There has been an international outcry at last week's attempted assassination of Dr Denis Mukwege at his home in Bukavu in the Democratic Republic of Congo (DRC). A world-renowned surgeon, Mukwege is the founder and medical director of Panzi Hospital, where he and his staff have helped to treat over 30,000 survivors of sexual violence.
Rightly regarded by many in Congo and around the world as a hero, Dr Mukwege worked tirelessly to assist rape survivors at his hospital - and to advocate for their rights and needs across the world, helping to shine local and international attention on the extraordinarily high rates of sexual violence in eastern DRC.
He spoke forcefully at a recent UN meeting, where he called for an end to impunity and for swift action to be taken to hold perpetrators to account.
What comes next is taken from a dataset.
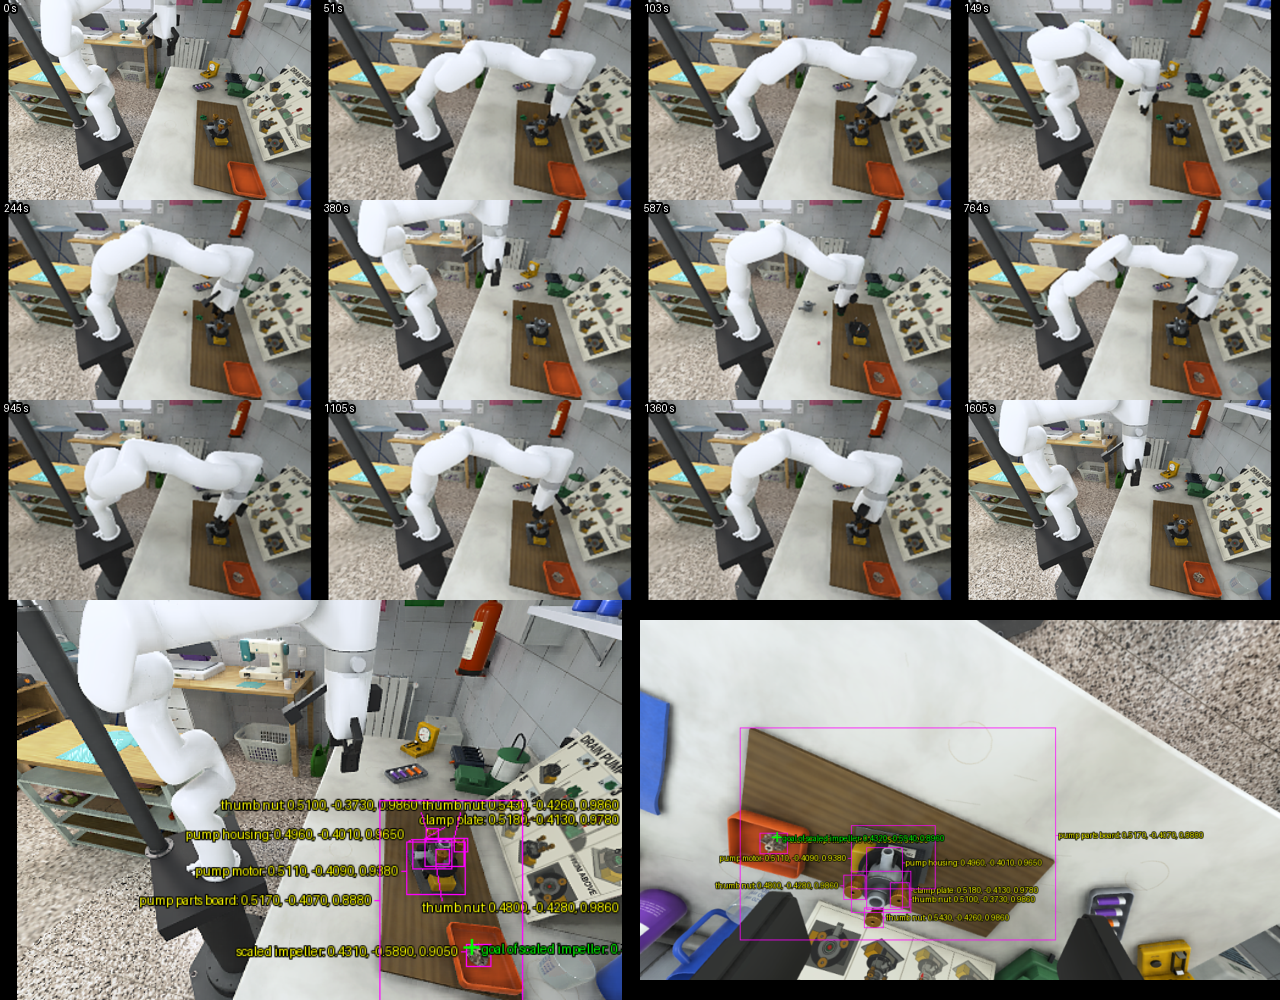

He also called on the Congolese government, the UN and other member states to act urgently to stop the violence.
"We fear for the safety of Dr Mukwege and worry that this attempt on his life was directly linked to his advocacy work," said Bafana Khumalo, co-founder of the Sonke Gender Justice Network. "It closely follows a speech he gave at the UN last month in which he denounced the country's 16 years of violent conflict and called for action to arrest those responsible for these crimes against humanity and to bring them to justice."
Along with Sonke Gender Justice Network and many other people and organizations, OSISA calls on the DRC government to immediately ensure Dr Mukwege's safety and to rapidly bring those responsible for this attempted assassination - and for the murder of Mukwege's driver during the attack - to justice.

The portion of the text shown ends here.